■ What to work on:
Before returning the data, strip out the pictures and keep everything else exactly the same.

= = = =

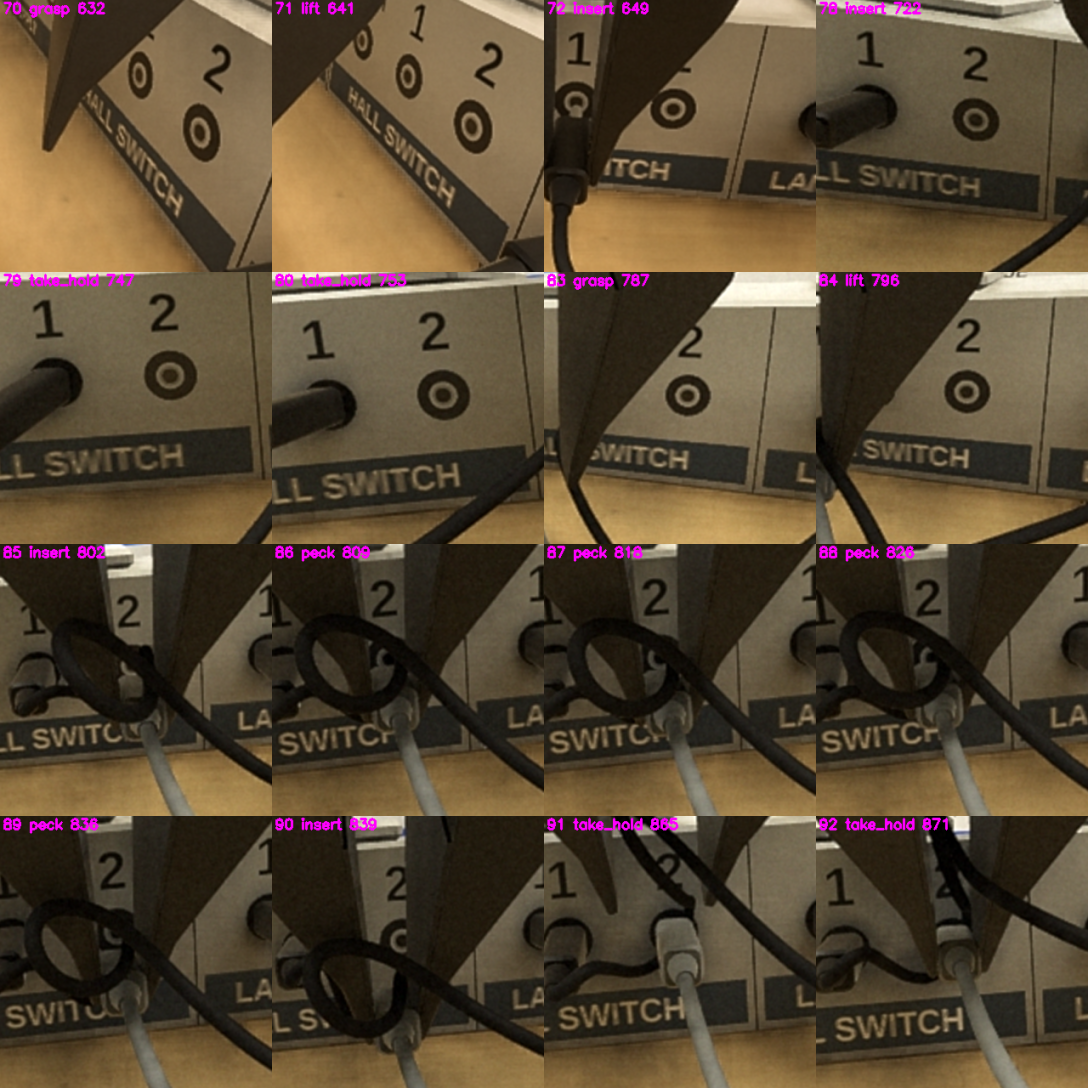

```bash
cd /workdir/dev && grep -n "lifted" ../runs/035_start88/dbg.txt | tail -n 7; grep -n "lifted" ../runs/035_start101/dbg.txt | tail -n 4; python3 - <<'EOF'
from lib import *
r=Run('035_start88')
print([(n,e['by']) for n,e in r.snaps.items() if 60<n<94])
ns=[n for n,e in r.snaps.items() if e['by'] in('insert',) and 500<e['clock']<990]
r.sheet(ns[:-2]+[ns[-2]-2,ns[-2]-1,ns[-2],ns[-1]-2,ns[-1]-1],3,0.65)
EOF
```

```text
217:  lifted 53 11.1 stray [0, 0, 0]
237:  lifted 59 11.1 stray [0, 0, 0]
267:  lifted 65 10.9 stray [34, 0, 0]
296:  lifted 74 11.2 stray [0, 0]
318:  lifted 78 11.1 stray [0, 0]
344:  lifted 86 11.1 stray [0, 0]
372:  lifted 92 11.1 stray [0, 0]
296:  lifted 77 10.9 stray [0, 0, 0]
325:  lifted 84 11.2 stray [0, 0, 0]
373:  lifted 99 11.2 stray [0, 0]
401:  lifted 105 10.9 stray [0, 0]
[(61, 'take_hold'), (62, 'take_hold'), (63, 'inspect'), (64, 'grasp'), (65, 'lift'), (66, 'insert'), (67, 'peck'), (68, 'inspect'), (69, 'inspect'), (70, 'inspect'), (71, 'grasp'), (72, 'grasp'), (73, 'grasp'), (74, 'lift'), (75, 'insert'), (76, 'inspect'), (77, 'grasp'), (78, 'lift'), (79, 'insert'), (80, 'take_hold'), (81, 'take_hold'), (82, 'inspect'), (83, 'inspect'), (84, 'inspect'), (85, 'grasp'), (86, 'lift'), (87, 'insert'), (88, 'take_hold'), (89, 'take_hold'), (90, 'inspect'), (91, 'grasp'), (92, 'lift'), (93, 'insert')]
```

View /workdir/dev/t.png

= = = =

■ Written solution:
```bash
cd /workdir/dev && grep -n "lifted" ../runs/035_start88/dbg.txt | tail -n 7; grep -n "lifted" ../runs/035_start101/dbg.txt | tail -n 4; python3 - <<'EOF'
from lib import *
r=Run('035_start88')
print([(n,e['by']) for n,e in r.snaps.items() if 60<n<94])
ns=[n for n,e in r.snaps.items() if e['by'] in('insert',) and 500<e['clock']<990]
r.sheet(ns[:-2]+[ns[-2]-2,ns[-2]-1,ns[-2],ns[-1]-2,ns[-1]-1],3,0.65)
EOF
```

```text
217:  lifted 53 11.1 stray [0, 0, 0]
237:  lifted 59 11.1 stray [0, 0, 0]
267:  lifted 65 10.9 stray [34, 0, 0]
296:  lifted 74 11.2 stray [0, 0]
318:  lifted 78 11.1 stray [0, 0]
344:  lifted 86 11.1 stray [0, 0]
372:  lifted 92 11.1 stray [0, 0]
296:  lifted 77 10.9 stray [0, 0, 0]
325:  lifted 84 11.2 stray [0, 0, 0]
373:  lifted 99 11.2 stray [0, 0]
401:  lifted 105 10.9 stray [0, 0]
[(61, 'take_hold'), (62, 'take_hold'), (63, 'inspect'), (64, 'grasp'), (65, 'lift'), (66, 'insert'), (67, 'peck'), (68, 'inspect'), (69, 'inspect'), (70, 'inspect'), (71, 'grasp'), (72, 'grasp'), (73, 'grasp'), (74, 'lift'), (75, 'insert'), (76, 'inspect'), (77, 'grasp'), (78, 'lift'), (79, 'insert'), (80, 'take_hold'), (81, 'take_hold'), (82, 'inspect'), (83, 'inspect'), (84, 'inspect'), (85, 'grasp'), (86, 'lift'), (87, 'insert'), (88, 'take_hold'), (89, 'take_hold'), (90, 'inspect'), (91, 'grasp'), (92, 'lift'), (93, 'insert')]
```

View /workdir/dev/t.png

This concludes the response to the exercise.